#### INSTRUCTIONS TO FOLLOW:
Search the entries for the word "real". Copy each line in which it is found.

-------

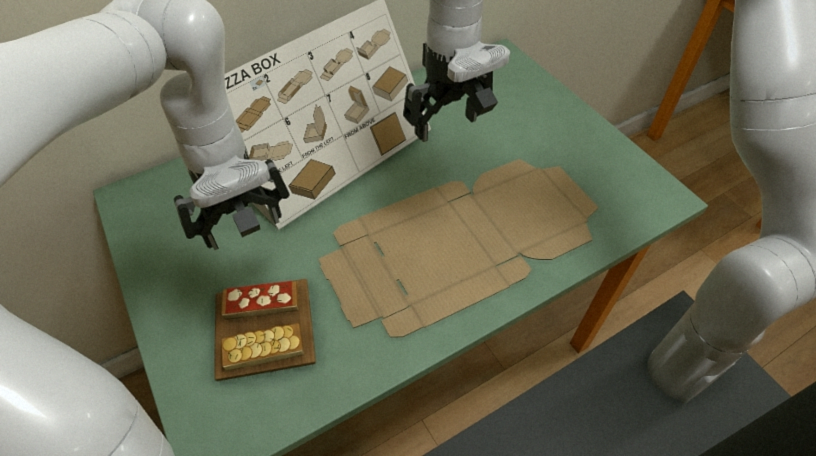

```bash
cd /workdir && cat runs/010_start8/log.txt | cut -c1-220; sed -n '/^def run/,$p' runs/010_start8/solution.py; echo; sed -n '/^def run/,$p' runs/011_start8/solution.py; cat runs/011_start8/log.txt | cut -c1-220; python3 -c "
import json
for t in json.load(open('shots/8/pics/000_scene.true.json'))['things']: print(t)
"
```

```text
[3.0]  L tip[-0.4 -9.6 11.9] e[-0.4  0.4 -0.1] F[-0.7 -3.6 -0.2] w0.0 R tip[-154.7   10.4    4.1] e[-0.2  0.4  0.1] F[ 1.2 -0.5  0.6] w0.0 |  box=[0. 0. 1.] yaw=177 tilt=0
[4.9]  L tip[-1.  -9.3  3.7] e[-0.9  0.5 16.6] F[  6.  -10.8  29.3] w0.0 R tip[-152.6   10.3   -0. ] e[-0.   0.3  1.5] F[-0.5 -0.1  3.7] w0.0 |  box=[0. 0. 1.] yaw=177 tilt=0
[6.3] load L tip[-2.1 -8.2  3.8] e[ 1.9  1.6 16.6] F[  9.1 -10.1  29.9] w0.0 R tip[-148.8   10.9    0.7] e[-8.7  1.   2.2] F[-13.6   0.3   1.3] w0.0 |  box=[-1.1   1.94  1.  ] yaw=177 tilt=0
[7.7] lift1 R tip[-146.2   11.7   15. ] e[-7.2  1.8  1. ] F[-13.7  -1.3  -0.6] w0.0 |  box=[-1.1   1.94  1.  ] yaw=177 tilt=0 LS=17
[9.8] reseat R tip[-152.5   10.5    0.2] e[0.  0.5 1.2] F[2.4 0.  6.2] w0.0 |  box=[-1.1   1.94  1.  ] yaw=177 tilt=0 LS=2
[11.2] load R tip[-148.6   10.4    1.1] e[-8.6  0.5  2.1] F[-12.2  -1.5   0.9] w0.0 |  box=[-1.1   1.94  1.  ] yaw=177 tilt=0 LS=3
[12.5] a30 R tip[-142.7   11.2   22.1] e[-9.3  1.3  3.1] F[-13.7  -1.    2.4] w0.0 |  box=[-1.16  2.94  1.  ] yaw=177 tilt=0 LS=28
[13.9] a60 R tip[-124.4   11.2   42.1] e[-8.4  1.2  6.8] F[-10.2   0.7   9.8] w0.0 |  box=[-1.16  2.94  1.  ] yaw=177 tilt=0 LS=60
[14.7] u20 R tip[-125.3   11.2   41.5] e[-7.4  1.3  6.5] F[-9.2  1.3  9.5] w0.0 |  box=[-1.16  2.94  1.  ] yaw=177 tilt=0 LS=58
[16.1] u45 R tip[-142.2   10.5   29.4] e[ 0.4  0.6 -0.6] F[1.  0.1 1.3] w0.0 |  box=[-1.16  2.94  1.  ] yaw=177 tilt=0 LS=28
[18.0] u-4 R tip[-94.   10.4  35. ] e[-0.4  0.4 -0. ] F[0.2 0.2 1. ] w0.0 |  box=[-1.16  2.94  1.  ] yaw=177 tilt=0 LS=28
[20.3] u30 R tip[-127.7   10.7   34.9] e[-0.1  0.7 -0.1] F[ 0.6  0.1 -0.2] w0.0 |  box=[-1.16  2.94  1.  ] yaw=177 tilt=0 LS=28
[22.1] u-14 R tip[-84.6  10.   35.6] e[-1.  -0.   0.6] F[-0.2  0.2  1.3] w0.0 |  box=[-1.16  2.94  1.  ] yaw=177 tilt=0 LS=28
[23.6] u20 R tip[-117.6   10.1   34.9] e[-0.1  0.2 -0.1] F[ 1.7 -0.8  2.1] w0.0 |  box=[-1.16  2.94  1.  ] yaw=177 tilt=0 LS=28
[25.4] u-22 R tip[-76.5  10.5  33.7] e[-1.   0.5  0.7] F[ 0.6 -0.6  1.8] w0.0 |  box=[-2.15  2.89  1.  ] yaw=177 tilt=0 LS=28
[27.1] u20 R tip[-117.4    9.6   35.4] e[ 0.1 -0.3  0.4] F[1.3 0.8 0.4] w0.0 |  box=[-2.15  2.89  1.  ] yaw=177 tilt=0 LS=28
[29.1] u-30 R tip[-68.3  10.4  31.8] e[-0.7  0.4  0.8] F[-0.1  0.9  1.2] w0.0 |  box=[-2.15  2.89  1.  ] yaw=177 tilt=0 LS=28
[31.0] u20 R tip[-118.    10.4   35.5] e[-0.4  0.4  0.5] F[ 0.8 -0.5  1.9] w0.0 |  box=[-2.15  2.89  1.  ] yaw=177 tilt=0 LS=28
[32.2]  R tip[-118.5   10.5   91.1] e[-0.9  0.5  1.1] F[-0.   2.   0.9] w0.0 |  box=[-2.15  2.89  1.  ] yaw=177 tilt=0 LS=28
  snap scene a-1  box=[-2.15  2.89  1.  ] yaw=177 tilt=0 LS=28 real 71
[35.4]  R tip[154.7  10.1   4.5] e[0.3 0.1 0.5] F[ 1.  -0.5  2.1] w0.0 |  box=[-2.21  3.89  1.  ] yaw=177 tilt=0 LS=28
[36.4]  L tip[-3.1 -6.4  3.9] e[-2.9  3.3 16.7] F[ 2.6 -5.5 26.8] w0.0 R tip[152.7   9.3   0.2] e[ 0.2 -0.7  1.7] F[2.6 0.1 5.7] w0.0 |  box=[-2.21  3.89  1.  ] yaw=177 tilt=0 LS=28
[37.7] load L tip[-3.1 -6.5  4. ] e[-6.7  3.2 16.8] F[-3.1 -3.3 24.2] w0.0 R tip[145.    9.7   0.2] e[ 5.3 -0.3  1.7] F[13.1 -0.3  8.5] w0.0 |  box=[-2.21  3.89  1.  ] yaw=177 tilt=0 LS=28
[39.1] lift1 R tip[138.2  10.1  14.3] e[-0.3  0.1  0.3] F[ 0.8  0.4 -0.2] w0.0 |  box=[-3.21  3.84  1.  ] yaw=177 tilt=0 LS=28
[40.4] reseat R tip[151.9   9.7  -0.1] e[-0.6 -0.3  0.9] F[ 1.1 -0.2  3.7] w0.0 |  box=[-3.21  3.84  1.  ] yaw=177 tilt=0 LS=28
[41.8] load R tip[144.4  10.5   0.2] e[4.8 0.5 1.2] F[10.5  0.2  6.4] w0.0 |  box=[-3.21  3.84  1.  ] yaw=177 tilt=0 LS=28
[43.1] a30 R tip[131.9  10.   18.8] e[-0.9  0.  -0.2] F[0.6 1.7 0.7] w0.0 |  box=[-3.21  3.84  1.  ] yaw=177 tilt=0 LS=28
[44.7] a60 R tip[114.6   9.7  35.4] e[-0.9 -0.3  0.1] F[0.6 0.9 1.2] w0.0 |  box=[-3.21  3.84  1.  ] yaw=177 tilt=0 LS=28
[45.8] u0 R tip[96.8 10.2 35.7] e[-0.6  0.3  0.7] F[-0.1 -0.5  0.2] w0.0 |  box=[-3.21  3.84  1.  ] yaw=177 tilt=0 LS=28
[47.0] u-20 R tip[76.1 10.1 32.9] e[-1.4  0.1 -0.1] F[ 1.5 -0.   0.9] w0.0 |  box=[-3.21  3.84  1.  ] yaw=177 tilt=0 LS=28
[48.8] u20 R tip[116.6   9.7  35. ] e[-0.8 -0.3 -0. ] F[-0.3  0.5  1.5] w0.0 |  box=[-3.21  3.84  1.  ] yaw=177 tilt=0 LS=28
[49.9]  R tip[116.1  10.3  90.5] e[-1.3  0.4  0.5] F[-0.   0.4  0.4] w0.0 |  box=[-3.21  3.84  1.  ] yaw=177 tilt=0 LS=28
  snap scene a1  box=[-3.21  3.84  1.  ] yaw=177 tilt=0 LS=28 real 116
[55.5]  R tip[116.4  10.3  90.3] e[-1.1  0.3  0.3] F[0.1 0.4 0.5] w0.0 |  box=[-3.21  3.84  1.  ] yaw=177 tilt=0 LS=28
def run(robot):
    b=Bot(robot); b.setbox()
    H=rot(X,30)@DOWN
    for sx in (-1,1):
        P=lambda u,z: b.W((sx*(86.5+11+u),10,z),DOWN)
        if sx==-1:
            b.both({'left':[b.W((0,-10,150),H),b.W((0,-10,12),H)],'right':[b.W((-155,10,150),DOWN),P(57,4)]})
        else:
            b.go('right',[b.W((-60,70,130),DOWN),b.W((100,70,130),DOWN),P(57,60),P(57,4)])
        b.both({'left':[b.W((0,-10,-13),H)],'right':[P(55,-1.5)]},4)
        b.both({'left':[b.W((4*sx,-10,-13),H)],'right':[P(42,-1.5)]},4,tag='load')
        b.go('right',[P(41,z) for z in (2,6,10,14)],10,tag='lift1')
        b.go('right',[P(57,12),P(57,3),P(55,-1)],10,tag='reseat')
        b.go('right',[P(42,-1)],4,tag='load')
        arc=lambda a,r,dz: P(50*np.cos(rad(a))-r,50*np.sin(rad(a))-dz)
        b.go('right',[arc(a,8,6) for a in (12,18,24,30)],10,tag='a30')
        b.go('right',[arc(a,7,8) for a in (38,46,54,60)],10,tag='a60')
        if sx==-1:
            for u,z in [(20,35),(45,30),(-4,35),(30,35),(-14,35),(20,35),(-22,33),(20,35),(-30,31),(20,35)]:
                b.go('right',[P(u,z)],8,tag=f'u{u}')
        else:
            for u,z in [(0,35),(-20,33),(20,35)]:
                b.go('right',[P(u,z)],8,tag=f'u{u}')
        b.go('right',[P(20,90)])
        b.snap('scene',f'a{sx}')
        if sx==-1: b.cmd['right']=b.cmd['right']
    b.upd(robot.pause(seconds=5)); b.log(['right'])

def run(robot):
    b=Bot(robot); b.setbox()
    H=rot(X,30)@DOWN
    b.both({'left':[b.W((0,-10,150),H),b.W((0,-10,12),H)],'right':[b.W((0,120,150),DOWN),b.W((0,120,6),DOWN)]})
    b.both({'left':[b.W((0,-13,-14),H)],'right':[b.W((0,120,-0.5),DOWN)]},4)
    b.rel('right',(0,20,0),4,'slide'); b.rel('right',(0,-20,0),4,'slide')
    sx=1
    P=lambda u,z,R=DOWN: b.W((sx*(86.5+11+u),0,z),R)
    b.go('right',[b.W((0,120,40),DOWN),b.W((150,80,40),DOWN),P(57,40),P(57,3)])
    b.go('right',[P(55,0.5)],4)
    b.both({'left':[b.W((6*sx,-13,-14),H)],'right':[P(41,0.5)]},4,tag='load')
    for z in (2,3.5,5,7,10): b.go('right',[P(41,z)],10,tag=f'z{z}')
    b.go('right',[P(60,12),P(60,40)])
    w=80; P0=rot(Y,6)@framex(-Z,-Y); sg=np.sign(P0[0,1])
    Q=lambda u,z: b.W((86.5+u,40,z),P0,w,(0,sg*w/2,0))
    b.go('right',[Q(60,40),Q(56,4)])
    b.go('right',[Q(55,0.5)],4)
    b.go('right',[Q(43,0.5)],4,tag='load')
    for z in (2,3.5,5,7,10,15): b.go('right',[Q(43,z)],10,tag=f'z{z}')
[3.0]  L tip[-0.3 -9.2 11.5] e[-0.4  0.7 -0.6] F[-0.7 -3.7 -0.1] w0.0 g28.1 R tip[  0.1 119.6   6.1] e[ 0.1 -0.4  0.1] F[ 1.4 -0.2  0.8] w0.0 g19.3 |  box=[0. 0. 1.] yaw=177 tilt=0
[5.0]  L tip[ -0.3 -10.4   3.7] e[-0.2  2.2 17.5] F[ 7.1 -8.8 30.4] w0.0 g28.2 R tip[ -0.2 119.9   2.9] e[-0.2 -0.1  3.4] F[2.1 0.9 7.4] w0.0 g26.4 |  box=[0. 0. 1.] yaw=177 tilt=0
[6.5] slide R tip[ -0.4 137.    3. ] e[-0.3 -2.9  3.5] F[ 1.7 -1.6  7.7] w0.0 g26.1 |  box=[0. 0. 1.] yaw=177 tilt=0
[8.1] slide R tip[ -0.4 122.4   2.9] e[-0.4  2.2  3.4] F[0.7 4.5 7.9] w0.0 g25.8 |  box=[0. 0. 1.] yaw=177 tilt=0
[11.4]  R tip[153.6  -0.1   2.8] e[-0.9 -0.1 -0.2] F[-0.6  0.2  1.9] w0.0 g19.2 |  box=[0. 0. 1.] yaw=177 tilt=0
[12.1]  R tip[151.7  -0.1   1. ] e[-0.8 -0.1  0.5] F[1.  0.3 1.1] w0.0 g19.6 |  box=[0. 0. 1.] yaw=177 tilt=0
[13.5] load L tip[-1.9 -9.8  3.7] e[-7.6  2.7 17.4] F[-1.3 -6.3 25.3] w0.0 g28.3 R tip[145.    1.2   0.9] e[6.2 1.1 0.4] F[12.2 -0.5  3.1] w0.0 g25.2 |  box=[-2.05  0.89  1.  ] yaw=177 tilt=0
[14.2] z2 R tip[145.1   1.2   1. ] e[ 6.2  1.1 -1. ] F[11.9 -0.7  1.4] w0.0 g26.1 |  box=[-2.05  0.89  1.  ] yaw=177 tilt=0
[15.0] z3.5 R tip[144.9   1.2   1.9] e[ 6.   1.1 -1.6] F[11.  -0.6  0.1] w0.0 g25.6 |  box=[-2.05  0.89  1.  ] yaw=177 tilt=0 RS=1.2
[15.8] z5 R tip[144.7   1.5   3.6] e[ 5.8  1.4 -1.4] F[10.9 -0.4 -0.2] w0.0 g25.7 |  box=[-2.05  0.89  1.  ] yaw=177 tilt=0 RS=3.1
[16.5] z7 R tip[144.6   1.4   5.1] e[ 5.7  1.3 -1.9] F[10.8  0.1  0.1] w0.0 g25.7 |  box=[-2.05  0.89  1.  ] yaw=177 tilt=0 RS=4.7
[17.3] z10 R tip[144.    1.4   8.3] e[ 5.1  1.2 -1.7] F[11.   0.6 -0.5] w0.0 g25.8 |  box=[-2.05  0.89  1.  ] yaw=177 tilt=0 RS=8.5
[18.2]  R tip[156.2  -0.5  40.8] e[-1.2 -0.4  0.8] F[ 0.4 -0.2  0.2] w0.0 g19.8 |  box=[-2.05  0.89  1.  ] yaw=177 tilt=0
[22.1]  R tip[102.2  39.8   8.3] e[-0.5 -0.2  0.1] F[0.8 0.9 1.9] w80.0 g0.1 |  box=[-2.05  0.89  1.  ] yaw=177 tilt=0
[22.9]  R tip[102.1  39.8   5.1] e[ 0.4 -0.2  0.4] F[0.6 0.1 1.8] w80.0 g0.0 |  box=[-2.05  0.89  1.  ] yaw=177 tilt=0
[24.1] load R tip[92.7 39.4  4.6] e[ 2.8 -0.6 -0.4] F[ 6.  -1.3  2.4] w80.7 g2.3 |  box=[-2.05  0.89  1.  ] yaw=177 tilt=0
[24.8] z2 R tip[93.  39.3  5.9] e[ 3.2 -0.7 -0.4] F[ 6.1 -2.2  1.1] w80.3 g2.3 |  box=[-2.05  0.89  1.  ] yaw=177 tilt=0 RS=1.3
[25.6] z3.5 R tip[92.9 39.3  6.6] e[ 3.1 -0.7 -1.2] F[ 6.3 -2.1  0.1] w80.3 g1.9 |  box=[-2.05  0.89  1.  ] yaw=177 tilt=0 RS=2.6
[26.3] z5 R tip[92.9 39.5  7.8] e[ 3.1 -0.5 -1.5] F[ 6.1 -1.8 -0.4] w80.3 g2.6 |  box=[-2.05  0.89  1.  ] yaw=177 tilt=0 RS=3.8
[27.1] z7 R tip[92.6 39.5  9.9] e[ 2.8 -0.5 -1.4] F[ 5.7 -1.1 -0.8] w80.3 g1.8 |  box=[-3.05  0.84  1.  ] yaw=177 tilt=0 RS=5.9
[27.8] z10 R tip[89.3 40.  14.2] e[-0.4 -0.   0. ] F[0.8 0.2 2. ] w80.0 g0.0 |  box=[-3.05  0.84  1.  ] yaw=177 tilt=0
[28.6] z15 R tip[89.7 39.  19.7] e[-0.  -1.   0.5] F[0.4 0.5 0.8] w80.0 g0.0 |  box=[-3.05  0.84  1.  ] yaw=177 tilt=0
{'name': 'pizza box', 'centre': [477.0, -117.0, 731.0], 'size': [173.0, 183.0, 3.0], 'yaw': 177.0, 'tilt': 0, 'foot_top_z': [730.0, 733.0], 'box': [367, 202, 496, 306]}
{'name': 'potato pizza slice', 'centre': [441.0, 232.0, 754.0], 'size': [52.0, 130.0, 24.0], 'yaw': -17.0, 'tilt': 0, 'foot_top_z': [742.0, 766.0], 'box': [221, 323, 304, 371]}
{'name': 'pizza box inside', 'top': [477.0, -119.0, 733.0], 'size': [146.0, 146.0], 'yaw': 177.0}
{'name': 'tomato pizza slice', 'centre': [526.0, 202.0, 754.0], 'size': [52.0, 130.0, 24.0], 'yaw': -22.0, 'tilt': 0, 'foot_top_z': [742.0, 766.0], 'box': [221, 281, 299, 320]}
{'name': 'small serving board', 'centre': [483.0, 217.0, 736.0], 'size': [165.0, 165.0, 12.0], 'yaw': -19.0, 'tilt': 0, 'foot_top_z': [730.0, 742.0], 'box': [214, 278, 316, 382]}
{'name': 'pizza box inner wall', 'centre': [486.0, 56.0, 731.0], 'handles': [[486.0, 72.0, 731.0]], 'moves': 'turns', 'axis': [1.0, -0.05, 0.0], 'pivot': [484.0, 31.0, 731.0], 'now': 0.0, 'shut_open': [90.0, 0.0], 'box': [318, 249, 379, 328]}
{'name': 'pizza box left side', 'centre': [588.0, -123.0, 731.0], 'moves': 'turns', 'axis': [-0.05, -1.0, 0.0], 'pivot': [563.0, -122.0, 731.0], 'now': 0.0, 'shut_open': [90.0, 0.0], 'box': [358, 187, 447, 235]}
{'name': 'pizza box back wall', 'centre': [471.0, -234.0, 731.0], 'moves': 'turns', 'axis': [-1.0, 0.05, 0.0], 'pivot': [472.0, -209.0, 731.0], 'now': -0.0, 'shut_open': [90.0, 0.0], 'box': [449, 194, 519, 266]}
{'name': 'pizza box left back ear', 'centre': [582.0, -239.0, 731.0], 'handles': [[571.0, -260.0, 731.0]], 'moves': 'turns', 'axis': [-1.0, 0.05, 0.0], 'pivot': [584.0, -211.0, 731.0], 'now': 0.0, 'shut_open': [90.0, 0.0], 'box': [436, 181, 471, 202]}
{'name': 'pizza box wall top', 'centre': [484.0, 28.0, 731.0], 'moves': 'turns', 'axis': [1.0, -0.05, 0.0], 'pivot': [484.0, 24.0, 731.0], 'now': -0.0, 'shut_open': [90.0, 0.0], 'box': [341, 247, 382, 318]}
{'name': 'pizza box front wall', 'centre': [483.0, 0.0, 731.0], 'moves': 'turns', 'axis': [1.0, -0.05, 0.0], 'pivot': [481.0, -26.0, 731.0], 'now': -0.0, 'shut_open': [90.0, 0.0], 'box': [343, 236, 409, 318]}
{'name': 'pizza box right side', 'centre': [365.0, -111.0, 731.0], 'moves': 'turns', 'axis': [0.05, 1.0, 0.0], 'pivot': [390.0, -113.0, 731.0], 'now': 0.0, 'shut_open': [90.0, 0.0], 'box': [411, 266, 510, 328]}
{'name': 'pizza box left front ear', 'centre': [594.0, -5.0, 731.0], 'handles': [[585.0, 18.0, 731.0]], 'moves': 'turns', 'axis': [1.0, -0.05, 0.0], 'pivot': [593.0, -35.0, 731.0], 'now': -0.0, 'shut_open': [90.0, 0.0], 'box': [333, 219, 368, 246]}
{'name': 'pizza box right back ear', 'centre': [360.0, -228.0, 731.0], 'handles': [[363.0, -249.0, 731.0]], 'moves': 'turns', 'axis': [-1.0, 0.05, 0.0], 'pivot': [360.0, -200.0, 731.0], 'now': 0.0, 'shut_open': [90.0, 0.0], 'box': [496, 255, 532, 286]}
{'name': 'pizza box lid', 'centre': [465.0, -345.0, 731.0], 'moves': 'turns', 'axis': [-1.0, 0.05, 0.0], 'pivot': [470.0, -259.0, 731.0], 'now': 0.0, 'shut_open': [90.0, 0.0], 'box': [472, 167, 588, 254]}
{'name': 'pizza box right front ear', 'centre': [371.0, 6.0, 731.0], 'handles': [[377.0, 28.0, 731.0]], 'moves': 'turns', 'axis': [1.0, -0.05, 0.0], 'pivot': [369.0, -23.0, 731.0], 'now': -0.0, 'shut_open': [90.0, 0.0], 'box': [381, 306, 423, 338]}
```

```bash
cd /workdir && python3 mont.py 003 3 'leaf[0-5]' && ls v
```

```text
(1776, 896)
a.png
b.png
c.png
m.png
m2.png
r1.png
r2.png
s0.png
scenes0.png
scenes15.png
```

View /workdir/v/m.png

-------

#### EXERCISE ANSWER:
  snap scene a-1  box=[-2.15  2.89  1.  ] yaw=177 tilt=0 LS=28 real 71
  snap scene a1  box=[-3.21  3.84  1.  ] yaw=177 tilt=0 LS=28 real 116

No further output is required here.